Мы сидим в столовой мадам Фернейбранка и ни слова не говорим о Мак-Геррелах. Из окна кухни я вижу пятьдесят квадратных сантиметров Средиземного моря, составляющего особую гордость моего коллеги. Он мне показывает его так, будто море принадлежит ему.

Вы не можете себе представить, как хорошо я себя чувствую. В этом запахе шафрана, чеснока, анисовки и оливкового масла жизнь приобретает совсем другие краски. Поющий акцент хозяев дома звучит сладкой музыкой для моих уставших ушей.

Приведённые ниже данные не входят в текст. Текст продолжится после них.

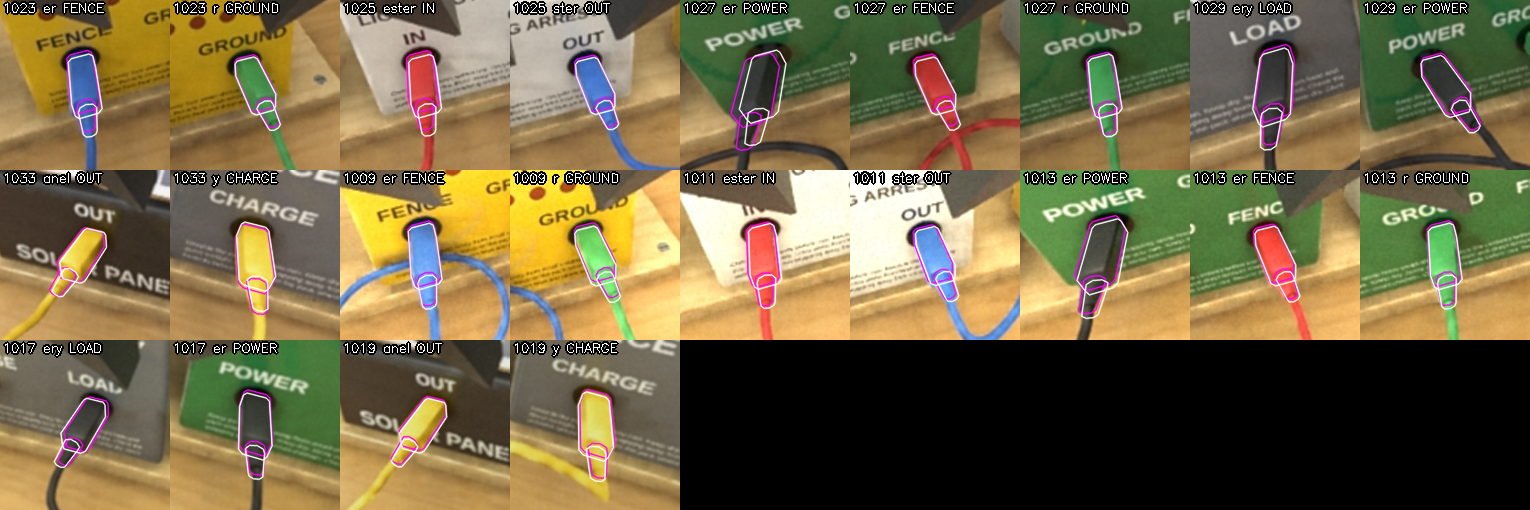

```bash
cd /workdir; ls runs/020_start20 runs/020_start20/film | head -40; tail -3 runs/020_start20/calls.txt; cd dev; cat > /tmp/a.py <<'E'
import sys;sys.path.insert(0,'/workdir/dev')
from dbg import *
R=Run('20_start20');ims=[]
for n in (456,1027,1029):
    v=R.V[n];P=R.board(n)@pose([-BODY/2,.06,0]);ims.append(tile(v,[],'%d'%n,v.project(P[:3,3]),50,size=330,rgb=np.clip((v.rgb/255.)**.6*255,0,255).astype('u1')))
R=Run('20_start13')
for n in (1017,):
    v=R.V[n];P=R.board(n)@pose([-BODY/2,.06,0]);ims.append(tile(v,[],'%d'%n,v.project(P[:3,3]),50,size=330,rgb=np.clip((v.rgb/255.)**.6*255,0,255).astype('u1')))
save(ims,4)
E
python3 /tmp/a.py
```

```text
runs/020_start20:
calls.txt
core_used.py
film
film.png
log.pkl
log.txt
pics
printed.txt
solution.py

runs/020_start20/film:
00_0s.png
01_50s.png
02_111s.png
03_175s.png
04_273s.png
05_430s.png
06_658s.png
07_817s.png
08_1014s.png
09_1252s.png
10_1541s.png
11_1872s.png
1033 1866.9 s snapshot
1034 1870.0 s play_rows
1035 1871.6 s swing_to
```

– Ну, – говорю я, садясь перед супницей, из которой идет такой запах, что от него потекли бы слюнки даже у соляного столба, – можно сказать, что я счастлив.

Фернейбранка разражается бесконечным смехом.

– Итак, – спрашиваю я, принимаясь за суп, – что вы скажете о нашей клиентке?

– Вы хотите поговорить о ней прямо сейчас?

– Простите, но я увяз в этом деле, время поджимает и...

– Ладно, ладно...

Фернейбранка не любит, когда его подгоняют в работе. Он шумно втягивает в себя ложку супу и с полным ртом начинает рассказ:

– В течение пятидесяти лет семейство Мак-Геррелов владеет домом на Променад-дез-Англе. Шикарный такой домина в стиле рококо, очень английский. Восемнадцать лет назад миссис МакГеррел обосновалась в нем, как думали, навсегда. Она была больной и очень деспотичной особой. Скупая, как все шотландцы. У нее была всего одна служанка, занимавшаяся всем домом, в котором хозяйка занимала одну или две комнаты, а в остальных держала мебель под чехлами...

Он замолкает, чтобы проглотить вторую ложку, потом отхлебывает провансальского розового. Его плохое настроение испарилось. Южанин не может быть не в духе, когда разговаривает.

Я ожидаю продолжения и получаю его.

– Соседи еще помнят эту старую скрягу, которую служанка катала в кресле на колесиках по приморским бульварам. Кажется, у нее была трость, и когда она злилась, то била ею служанку через плечо. Людей это возмущало.

Я не жалею, что приехал. Ловлю сладкий акцент коллеги, и мои мысли начинают проясняться.

– А потом? – подгоняю его я.

– Потом к ней приехала девушка. Ее племянница, бедная сиротка. И знаете, что выкинула старуха?

– Нет.

– Уволила служанку. Она приютила у себя племянницу, чтобы сэкономить на жалованье. Вот жлобина! Теперь уже бедняжечка вела хозяйство и катала кресло. Ее тетка бить не решалась, зато постоянно изводила жалобами, унижала, оскорбляла... Люди говорят, у девочки постоянно были слезы на глазах. Да, совсем забыл. Ее имя Синтия. Не очень католическое, но все равно красивое...

Я даю ему доесть суп, выпить очередной стаканчик розового и куснуть натертую чесноком баранью ножку. Дыхание моего коллеги вызывает в памяти окрестности дешевого ресторана в обеденное время.

Мадам Фернейбранка, у которой сердце большое, как гостиничная перина, и чувствительное, как ноги почтальона, который надел слишком маленькие носки, плачет в свою тарелку.